Ctenophorus ornatus, the ornate crevice-dragon or ornate dragon, is a species of lizard in the family Agamidae. It is found on granite outcrops of Western Australia.

The species is a member of a diverse genus, Ctenophorus, that contains a group known as rock dragons. It can be distinguished from the others by its greatly flattened body, around 290 mm, with a snout-to-vent length of 95 mm, and a distinctly banded tail.
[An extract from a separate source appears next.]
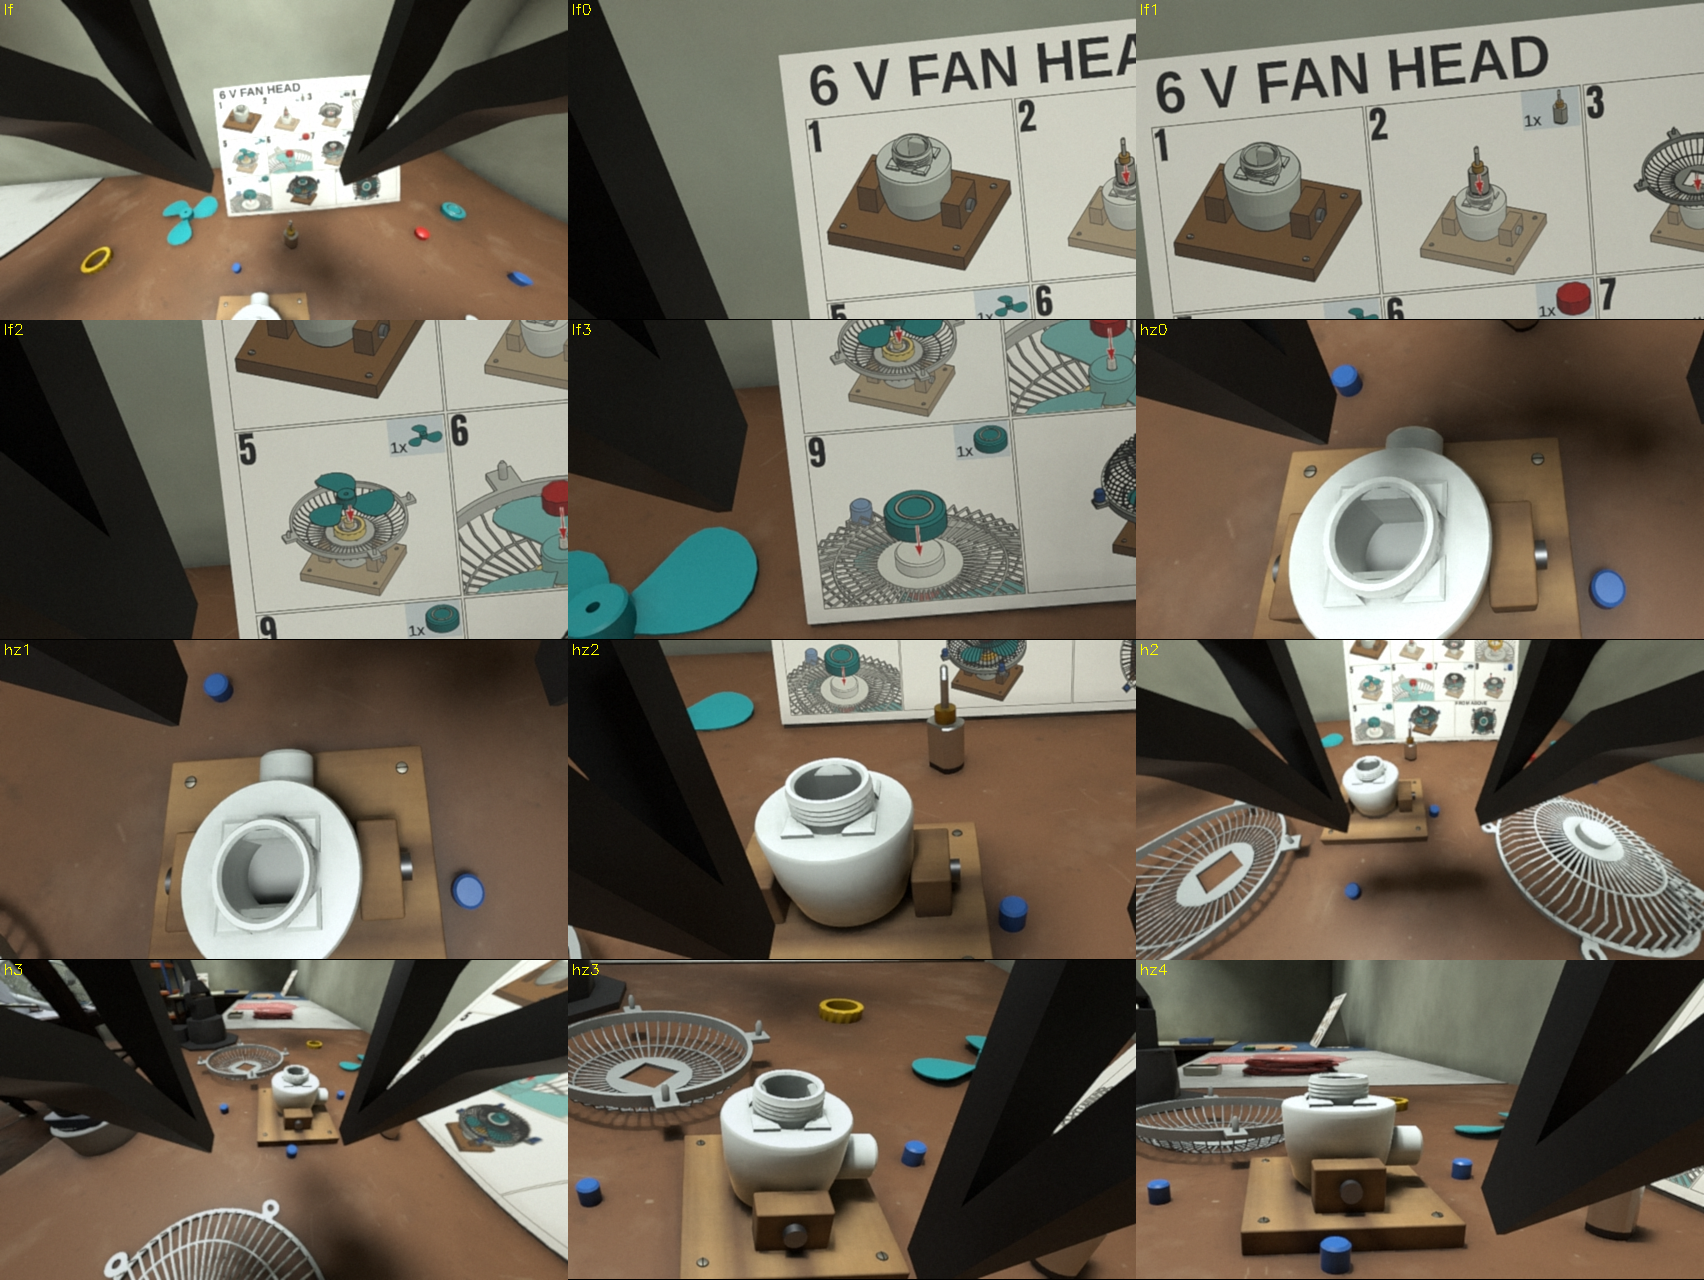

Ctenophorus ornatus is common on granite outcrops, where it shelters under slabs and boulders, especially in undisturbed areas. When out in the open, often basking on warm rocks, it displays a head-bobbing characteristic seen in many related species.

The distribution range of this species extends from the Goldfields to the Darling Range, and to the southern coastline. It is recorded at the Archipelago of the Recherche, offshore granite islands, and a reddish form is noted in the Murchison district.